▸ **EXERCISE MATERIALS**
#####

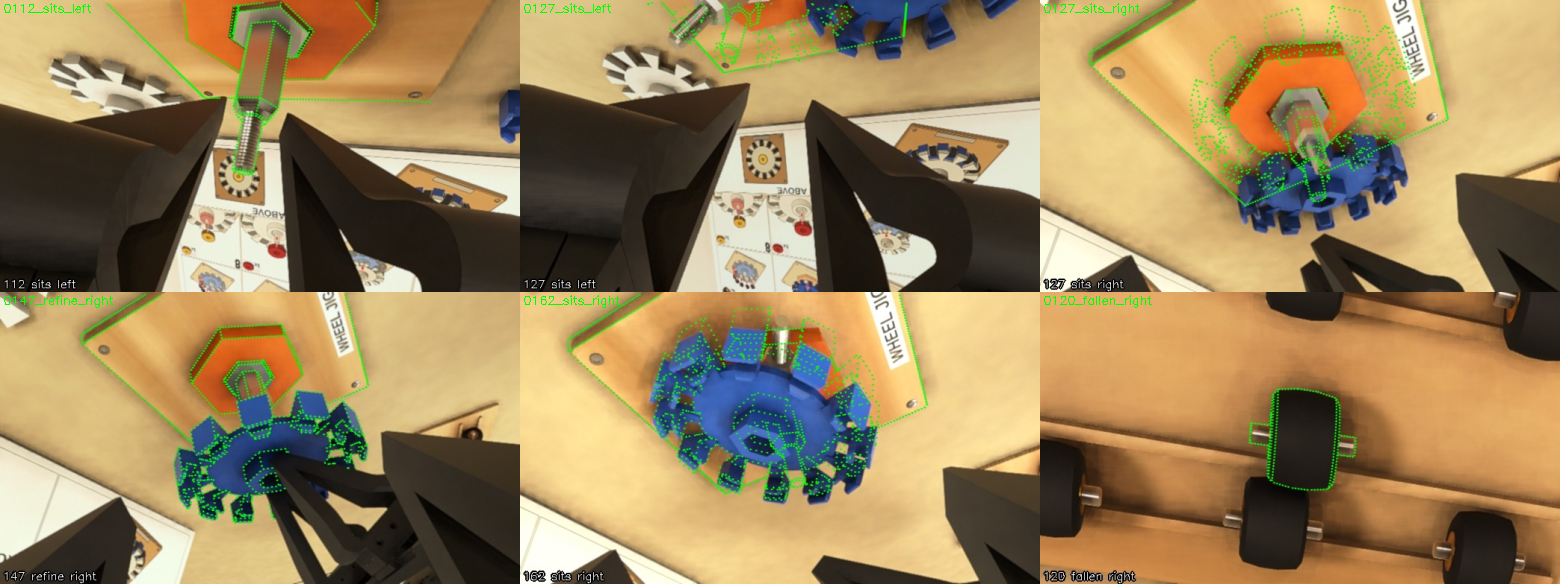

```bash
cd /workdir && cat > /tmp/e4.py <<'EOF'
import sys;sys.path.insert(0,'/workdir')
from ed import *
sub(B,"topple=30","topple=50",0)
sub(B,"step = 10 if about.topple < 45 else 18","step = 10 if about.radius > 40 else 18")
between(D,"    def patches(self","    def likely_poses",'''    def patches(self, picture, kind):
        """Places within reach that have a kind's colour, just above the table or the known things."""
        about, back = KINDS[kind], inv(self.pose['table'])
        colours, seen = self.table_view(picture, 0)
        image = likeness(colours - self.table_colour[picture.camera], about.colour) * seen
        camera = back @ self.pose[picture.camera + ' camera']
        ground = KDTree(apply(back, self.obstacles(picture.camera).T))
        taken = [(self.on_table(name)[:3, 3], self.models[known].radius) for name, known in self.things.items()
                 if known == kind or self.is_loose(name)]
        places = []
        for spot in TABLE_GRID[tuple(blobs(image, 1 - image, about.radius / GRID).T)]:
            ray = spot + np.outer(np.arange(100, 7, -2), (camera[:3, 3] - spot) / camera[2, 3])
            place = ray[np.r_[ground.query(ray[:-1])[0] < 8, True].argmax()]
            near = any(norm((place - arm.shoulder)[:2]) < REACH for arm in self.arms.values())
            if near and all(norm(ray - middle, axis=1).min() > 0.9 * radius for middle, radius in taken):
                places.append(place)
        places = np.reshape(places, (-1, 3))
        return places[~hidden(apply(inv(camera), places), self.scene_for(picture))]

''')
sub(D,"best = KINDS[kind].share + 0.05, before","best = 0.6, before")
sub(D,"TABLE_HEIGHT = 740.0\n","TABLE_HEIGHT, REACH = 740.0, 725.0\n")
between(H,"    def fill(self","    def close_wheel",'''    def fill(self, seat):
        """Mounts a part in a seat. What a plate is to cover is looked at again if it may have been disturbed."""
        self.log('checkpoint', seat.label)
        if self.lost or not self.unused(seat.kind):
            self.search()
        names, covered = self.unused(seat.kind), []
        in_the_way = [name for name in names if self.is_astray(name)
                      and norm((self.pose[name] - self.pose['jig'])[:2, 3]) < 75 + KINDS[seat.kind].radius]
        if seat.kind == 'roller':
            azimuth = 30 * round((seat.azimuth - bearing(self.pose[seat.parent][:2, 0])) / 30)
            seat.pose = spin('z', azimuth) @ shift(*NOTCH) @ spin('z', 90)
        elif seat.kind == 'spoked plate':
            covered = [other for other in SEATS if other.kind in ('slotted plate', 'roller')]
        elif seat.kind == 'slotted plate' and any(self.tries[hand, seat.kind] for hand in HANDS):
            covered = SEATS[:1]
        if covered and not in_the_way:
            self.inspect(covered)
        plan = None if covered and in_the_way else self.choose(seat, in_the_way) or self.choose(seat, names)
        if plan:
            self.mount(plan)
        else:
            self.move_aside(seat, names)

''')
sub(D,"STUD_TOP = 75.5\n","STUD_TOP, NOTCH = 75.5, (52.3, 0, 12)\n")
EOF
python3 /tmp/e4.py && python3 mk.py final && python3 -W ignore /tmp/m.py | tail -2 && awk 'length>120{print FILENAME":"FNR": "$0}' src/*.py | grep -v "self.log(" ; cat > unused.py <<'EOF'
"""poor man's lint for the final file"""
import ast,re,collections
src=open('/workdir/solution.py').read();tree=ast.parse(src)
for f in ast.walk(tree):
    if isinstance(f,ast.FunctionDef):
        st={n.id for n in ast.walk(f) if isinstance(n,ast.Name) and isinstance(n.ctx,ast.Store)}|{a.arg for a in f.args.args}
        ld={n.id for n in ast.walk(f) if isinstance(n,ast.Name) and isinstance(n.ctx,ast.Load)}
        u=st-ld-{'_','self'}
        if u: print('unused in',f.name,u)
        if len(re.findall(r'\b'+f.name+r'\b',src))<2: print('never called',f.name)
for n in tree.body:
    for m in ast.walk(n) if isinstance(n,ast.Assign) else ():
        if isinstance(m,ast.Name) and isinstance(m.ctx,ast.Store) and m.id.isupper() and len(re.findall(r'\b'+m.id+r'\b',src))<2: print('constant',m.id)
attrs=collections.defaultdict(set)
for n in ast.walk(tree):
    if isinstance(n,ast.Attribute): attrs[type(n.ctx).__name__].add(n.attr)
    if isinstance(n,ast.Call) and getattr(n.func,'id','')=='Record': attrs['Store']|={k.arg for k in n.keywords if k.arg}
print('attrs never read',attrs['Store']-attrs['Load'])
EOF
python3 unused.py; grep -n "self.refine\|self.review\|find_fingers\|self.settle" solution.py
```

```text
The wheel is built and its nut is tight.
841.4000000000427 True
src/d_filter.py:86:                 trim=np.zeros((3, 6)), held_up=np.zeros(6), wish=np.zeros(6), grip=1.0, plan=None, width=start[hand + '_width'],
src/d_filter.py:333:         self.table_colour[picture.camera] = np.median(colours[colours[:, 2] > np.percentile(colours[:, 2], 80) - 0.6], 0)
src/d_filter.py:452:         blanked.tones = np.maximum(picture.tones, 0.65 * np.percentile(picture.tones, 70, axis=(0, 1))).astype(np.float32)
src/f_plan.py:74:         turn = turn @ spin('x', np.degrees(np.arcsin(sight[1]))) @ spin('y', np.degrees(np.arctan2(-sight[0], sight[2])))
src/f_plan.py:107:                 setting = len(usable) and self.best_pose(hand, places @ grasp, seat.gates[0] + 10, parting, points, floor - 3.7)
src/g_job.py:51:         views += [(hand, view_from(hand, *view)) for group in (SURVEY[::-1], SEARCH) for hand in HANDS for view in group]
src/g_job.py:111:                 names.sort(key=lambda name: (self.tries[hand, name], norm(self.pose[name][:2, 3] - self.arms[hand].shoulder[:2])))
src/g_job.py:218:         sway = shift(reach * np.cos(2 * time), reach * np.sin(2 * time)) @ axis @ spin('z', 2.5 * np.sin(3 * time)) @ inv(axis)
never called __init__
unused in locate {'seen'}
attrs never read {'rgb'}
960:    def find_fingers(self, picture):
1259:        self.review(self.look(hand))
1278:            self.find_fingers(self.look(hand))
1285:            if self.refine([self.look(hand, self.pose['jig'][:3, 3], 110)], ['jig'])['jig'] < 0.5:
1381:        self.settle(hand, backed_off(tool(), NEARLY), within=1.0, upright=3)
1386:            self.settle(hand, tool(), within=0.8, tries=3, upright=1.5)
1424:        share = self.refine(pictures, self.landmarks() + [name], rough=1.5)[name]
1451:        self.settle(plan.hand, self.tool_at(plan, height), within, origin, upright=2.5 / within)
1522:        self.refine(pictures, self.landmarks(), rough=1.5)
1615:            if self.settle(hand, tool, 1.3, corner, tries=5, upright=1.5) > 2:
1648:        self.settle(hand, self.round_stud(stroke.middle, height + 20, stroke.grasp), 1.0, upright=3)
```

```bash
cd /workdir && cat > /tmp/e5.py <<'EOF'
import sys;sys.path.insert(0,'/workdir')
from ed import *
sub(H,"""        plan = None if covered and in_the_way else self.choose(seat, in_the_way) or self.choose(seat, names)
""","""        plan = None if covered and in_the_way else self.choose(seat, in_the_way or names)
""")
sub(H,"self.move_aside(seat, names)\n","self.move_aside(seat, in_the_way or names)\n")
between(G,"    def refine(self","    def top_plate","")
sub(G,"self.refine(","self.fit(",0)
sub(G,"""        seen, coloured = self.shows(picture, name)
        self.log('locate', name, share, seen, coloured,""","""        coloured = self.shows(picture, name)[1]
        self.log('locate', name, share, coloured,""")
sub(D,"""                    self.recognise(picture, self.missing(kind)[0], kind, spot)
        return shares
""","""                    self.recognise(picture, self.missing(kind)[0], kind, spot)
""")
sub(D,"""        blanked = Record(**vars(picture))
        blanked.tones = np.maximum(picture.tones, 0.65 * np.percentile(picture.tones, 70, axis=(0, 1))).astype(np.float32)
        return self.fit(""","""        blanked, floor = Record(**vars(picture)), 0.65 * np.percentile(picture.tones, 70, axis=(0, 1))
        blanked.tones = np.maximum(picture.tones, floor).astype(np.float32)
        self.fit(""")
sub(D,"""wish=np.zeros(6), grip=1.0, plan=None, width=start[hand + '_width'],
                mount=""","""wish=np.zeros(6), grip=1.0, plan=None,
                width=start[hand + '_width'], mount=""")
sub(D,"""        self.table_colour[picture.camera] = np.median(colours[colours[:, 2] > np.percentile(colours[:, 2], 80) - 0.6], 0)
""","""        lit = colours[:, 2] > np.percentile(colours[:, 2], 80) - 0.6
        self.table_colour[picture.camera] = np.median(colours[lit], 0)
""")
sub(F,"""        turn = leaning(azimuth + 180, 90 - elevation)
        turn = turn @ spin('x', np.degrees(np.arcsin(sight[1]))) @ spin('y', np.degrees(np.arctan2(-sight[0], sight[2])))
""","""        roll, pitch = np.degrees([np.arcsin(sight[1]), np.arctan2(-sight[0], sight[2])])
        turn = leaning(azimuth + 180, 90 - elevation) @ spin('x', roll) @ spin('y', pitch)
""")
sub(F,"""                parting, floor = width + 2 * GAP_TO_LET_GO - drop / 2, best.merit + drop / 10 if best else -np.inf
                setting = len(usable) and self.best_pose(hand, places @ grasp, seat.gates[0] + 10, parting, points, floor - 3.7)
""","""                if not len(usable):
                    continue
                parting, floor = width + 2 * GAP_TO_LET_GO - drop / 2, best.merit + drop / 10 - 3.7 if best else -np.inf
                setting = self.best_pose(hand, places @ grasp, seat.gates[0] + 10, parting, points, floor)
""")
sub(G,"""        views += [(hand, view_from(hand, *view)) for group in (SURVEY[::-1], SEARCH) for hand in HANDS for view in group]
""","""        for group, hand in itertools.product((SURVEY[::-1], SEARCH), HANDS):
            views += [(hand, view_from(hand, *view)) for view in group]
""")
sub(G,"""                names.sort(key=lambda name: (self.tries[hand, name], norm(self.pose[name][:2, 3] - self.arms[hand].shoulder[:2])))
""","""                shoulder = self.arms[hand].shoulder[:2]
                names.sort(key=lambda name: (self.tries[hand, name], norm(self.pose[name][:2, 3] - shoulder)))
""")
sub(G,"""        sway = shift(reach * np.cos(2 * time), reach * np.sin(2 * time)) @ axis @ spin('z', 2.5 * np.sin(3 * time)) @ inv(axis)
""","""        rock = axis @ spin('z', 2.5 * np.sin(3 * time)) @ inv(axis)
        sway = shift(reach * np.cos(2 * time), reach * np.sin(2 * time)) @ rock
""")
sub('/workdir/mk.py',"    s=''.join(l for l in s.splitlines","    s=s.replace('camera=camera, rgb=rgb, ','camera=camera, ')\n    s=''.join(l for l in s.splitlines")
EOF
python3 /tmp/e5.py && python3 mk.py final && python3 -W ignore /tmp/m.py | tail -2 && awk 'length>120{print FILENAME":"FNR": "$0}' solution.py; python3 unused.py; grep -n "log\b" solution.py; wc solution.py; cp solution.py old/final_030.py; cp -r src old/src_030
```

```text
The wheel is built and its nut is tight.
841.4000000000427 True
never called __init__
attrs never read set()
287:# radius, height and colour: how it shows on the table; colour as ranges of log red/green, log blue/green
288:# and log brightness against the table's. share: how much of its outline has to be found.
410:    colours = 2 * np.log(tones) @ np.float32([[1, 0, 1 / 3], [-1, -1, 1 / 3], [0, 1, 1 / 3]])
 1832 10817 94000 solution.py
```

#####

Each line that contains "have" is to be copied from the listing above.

        """Places within reach that have a kind's colour, just above the table or the known things."""
        """Mounts a part in a seat. What a plate is to cover is looked at again if it may have been disturbed."""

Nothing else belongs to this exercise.